見上げれば、いつになくしかめっ面のジェーンが睨みつけている。

「聞こえなかったかしら、サクラマ? お嬢様がお着替えなさるのだからこの部屋から出て行ってと言っているの」

「ああなんだ、着替えか」

立ち上がり、ガブリエラを下ろすシシク。が、少女は彼の袖を引っ張る。

「そんな、シシクともっとお喋りしたいのに」

「駄目だ」

「駄目です」

同時に言葉が出たふたりは、思わず顔を見合わせた。

「と、とにかくっ、殿方がいるのは良くありませんから」

 慌ててふいっと顔を逸らしたジェーンをシシクはおちょくるようにニヤニヤ笑う。そんなふたりにガブリエラは思わず目を細める。

「シシクともっとお話したいの。目隠しして椅子に縛り付けるのもダメ?」

「駄目です」

「だ……酷いこと言うな! まったく、終わるまで外にいるからな!」

 座っていた椅子を倒さんばかりに立ち上がると、従者は出て行ってしまった。ガブリエラの提案を本気にしたのか、或いは口実にしたのかはわからないが、思わず主人はクスっと笑いを漏らす。

「やっぱりシシクとお喋りしたかったわ」

「さ、お嬢様。
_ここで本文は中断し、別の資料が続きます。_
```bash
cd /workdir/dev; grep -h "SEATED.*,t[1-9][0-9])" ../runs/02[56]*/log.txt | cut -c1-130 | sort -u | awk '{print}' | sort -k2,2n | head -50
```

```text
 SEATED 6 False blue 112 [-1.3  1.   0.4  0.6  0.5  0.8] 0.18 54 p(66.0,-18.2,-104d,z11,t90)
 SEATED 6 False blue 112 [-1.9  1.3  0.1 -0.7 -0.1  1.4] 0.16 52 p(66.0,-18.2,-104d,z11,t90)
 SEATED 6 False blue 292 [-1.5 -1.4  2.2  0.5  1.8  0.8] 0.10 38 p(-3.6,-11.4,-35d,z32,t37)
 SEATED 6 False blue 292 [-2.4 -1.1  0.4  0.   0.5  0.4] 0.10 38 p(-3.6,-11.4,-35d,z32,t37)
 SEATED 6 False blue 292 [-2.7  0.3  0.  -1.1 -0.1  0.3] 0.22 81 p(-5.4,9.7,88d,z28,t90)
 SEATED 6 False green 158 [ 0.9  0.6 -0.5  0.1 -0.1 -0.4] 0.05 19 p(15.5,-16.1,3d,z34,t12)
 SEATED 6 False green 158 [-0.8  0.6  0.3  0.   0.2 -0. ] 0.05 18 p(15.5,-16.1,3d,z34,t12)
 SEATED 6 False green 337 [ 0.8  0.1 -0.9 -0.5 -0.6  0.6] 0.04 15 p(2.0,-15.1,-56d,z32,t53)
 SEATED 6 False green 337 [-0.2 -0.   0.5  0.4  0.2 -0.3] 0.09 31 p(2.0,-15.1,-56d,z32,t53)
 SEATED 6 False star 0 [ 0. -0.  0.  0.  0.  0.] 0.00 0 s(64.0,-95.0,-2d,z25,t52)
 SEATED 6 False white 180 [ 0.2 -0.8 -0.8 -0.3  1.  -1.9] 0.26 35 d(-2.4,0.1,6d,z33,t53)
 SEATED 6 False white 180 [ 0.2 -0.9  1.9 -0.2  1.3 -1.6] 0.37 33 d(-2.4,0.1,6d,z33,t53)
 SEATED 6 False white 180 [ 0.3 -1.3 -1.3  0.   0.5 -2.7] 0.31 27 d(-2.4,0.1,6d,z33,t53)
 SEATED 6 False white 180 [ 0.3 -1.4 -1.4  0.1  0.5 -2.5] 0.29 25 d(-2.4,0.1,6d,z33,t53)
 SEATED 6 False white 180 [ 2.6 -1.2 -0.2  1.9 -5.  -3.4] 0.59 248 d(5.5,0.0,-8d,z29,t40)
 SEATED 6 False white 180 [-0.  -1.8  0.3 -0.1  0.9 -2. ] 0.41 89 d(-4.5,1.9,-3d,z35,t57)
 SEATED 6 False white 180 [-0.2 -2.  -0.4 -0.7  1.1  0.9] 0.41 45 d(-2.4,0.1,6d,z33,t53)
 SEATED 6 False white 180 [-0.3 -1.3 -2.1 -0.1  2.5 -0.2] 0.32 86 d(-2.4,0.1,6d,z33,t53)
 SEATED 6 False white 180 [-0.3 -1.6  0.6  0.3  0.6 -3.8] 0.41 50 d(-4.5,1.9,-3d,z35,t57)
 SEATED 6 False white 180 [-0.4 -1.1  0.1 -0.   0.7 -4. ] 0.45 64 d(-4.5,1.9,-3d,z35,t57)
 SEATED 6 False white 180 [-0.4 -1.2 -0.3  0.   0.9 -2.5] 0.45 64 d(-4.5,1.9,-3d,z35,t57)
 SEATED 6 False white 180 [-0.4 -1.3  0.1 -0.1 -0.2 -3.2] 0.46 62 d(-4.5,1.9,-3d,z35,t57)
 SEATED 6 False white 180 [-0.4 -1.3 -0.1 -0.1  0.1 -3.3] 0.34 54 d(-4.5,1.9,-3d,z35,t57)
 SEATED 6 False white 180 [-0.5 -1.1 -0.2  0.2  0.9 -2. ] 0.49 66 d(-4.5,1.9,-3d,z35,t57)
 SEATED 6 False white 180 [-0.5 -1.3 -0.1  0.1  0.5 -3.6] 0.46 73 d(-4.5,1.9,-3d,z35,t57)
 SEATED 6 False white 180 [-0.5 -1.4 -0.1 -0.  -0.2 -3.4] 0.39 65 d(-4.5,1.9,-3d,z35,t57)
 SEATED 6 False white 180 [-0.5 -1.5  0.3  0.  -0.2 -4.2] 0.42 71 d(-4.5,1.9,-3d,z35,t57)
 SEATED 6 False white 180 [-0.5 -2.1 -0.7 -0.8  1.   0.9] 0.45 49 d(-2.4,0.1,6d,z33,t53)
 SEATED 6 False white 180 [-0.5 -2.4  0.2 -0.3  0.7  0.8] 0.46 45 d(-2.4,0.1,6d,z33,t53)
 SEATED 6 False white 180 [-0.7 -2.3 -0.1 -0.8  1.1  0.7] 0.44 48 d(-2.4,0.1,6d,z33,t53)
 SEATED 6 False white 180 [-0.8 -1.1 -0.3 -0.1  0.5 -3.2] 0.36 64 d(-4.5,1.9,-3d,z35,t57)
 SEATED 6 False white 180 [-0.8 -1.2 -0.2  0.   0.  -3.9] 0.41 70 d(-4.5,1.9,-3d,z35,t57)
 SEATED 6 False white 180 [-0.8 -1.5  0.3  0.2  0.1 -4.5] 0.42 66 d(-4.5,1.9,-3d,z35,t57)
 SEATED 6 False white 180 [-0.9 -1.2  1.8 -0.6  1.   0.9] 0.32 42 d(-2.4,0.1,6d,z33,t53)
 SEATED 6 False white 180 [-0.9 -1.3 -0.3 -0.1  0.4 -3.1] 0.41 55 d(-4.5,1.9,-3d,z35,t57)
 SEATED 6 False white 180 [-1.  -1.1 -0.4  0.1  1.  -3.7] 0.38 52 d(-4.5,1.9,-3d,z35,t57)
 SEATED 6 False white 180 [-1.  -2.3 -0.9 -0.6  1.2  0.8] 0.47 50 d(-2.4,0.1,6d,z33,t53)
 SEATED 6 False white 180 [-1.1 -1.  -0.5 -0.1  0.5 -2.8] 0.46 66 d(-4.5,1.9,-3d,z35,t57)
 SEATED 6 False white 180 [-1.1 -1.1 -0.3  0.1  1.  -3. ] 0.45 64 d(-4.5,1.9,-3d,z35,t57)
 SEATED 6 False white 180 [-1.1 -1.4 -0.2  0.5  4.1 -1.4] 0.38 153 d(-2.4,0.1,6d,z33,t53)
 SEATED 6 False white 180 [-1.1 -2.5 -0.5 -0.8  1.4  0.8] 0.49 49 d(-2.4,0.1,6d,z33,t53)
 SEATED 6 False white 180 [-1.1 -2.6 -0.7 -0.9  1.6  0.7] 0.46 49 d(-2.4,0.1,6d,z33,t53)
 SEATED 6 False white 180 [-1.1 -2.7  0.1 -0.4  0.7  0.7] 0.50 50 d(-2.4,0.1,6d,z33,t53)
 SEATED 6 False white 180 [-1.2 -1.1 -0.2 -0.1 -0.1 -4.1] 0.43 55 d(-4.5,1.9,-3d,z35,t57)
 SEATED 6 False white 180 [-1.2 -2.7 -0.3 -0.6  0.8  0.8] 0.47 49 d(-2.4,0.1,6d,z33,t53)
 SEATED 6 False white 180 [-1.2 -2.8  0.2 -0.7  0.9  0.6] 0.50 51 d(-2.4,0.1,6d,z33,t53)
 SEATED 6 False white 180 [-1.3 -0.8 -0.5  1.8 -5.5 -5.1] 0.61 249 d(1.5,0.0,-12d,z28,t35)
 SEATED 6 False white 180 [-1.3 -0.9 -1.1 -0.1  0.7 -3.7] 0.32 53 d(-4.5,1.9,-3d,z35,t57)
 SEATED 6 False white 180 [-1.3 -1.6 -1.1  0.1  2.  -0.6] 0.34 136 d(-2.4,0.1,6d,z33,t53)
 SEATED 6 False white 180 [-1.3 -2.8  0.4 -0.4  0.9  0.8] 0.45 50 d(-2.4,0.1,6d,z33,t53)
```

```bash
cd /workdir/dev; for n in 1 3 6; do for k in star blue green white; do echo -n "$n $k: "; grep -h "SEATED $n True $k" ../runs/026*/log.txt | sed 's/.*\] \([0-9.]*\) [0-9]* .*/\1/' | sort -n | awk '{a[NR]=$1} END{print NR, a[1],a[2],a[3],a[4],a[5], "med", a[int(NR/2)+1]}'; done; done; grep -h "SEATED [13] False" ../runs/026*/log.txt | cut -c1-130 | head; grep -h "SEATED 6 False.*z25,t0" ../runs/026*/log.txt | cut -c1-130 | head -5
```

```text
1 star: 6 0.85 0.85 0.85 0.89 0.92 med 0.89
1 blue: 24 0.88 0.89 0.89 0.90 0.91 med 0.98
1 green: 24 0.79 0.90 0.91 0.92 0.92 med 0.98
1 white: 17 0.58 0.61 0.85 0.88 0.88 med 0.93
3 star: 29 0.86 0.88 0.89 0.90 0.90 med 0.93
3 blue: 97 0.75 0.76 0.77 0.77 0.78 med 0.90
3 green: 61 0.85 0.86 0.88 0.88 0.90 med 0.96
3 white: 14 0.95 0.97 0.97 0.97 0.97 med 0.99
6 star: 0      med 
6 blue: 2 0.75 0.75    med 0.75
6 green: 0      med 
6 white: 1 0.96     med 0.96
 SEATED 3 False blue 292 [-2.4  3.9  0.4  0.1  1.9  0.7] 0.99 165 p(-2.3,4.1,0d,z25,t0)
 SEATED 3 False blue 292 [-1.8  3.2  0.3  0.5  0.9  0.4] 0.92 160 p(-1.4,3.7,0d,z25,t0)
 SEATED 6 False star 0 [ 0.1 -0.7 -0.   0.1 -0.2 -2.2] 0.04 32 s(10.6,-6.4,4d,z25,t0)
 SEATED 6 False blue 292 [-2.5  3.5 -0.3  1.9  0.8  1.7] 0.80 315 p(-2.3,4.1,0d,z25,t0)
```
時間がありませんから」

何事もなかったかのように、ジェーンはガブリエラを衣装部屋に促した。

「ええ、今日は一段と可愛らしいお洋服にしなきゃ!」

 数分後、今度はドレッサーの前に座らされるガブリエラがあった。ジェーンに櫛を通して貰う彼女は足をばたつかせ、ウキウキ気分を隠せないでいる。憧れのジェイク・マクナイトに食事に誘われたのがそれほど嬉しいのだ。

「シシクはいつもの恰好で良いの? おじさまにお呼ばれしているんだもの、正装ぐらい用意したら?」

 廊下に追いやられた、というよりも自主的に避難したシシクの代わりにジェーンが答える。

「いいえ、サクラマは相応の服装で十分ですよ、お嬢様。ご指名いただけたとしても彼は従者ですから。隅で待機しているか、給仕の手伝いを任されるかと」

「それ、お腹空かない?」

「私どもはお仕事ですから。お嬢様方が最優先です」

 きっぱりとジェーンは答える。

「そう……一度くらいは一緒に食事したいものね。この家の全員で」

 寂しそうに鏡に向き直るガブリエラに、ジェーンは何も言わず髪を整えた。

 着替えが終わると、ジェーンは部屋を後にする。れ替わりでシシクが入ってくるかと予想していたが、扉は閉じたまま外から何やら話し声が聞こえてくる。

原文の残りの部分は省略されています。